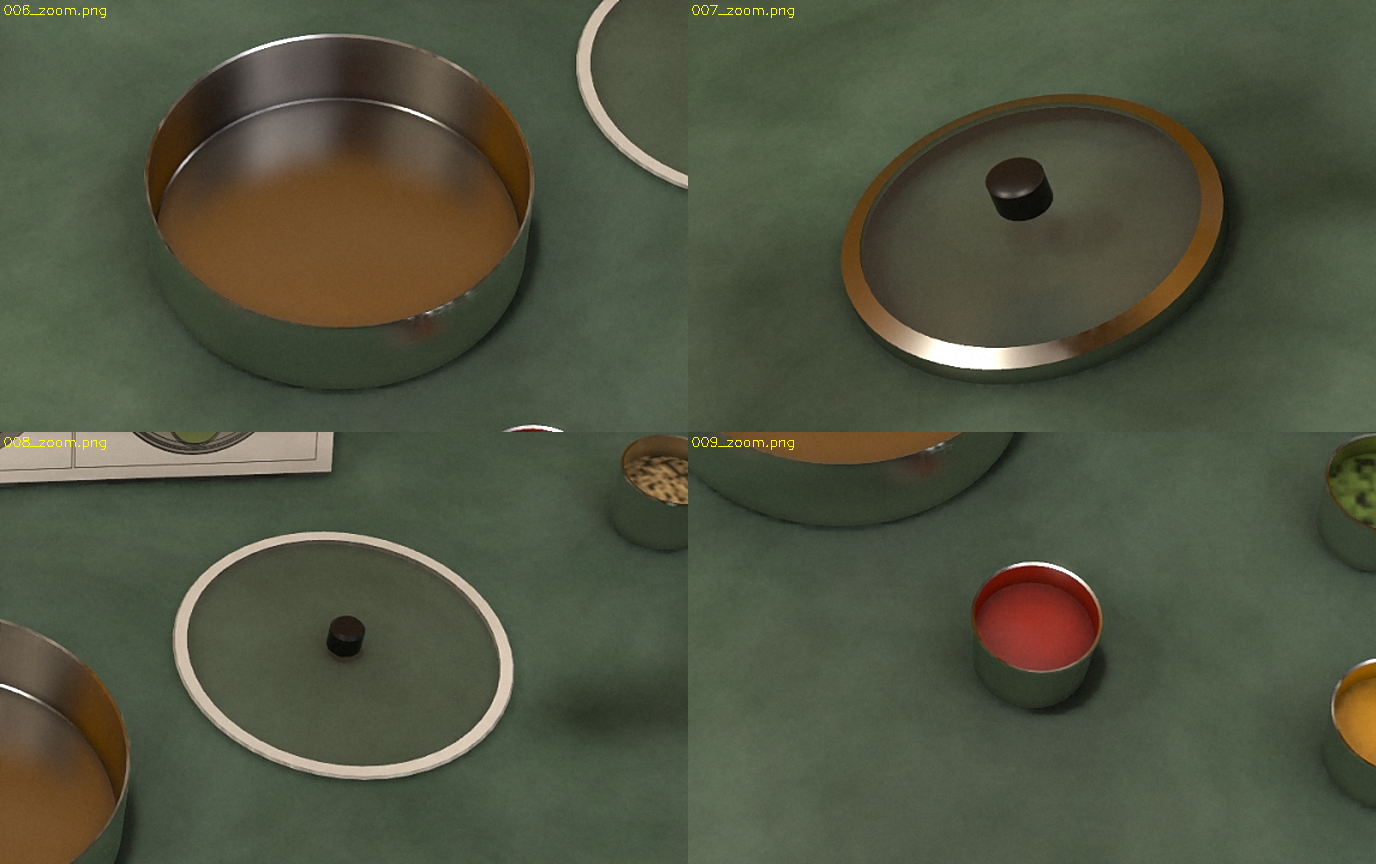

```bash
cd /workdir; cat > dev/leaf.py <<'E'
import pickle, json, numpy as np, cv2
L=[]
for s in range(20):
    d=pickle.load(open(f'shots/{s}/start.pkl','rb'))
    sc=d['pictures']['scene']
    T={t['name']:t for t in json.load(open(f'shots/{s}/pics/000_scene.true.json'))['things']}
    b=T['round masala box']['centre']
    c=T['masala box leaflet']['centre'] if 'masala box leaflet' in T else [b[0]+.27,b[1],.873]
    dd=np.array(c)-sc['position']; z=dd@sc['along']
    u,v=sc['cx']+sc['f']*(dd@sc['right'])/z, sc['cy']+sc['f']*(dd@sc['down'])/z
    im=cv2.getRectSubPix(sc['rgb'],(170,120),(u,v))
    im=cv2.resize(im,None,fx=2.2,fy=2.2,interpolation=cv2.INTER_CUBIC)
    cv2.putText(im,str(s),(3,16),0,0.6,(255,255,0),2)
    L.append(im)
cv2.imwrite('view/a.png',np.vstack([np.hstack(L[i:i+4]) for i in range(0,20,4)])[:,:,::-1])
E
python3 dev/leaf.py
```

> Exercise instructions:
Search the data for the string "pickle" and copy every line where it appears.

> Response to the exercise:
import pickle, json, numpy as np, cv2
    d=pickle.load(open(f'shots/{s}/start.pkl','rb'))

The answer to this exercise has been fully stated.